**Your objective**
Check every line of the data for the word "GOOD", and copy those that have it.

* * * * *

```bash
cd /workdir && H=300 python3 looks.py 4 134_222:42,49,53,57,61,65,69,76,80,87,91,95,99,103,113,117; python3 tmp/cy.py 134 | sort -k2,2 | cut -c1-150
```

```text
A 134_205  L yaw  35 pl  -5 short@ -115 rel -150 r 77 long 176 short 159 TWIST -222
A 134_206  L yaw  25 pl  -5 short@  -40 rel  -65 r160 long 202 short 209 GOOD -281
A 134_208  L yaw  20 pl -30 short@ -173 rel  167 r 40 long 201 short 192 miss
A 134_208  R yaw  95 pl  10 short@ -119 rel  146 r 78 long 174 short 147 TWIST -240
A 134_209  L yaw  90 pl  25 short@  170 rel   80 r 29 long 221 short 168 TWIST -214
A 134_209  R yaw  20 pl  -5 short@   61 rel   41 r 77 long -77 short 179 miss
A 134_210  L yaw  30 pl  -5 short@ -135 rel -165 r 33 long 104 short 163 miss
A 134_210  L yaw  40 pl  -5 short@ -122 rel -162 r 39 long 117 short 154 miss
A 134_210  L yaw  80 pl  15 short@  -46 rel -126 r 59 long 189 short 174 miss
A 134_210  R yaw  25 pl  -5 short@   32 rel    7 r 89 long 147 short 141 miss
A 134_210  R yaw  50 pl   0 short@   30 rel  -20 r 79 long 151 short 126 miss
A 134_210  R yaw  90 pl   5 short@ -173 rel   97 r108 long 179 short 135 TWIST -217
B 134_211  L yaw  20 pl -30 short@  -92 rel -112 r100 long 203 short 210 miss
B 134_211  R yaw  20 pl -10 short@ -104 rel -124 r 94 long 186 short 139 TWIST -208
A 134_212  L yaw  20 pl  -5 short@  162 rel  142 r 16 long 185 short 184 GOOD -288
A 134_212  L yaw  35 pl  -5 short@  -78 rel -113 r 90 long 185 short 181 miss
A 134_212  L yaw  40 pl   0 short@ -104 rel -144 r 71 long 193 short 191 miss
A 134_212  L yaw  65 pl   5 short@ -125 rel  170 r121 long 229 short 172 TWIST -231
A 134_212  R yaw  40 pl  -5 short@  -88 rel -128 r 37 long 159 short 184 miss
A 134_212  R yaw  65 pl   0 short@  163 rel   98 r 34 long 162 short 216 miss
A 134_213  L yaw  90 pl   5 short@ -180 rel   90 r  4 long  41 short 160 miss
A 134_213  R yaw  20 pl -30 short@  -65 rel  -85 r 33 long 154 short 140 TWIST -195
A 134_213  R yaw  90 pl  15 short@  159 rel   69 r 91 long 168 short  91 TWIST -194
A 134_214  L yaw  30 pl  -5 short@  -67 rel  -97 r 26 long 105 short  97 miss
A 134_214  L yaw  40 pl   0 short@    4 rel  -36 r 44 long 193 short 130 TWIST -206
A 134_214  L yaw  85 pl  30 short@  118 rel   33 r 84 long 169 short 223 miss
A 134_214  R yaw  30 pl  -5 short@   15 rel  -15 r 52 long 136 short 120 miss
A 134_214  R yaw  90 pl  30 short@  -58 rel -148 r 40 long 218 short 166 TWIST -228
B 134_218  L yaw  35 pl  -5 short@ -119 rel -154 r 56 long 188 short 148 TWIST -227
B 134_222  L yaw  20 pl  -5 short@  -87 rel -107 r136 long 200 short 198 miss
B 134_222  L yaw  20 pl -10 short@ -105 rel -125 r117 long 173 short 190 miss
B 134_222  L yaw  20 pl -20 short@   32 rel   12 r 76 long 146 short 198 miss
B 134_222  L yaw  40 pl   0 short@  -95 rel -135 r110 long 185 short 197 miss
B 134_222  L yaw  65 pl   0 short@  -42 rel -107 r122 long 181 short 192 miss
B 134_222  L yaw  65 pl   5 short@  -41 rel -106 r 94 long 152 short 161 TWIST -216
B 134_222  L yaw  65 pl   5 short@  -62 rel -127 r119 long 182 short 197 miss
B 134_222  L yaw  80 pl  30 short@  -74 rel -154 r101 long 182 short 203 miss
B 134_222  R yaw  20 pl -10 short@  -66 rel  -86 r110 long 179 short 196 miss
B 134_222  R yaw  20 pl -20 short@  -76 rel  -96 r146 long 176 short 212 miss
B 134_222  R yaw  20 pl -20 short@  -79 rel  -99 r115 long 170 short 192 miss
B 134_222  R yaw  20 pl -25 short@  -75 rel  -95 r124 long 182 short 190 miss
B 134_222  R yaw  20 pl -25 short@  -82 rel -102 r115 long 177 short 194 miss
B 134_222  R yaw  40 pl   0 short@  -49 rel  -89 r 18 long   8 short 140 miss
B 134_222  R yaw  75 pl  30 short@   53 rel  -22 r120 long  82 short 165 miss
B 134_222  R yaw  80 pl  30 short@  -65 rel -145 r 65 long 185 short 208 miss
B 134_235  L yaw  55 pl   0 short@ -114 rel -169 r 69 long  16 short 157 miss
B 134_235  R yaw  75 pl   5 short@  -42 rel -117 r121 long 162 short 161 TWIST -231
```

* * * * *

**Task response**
A 134_206  L yaw  25 pl  -5 short@  -40 rel  -65 r160 long 202 short 209 GOOD -281
A 134_212  L yaw  20 pl  -5 short@  162 rel  142 r 16 long 185 short 184 GOOD -288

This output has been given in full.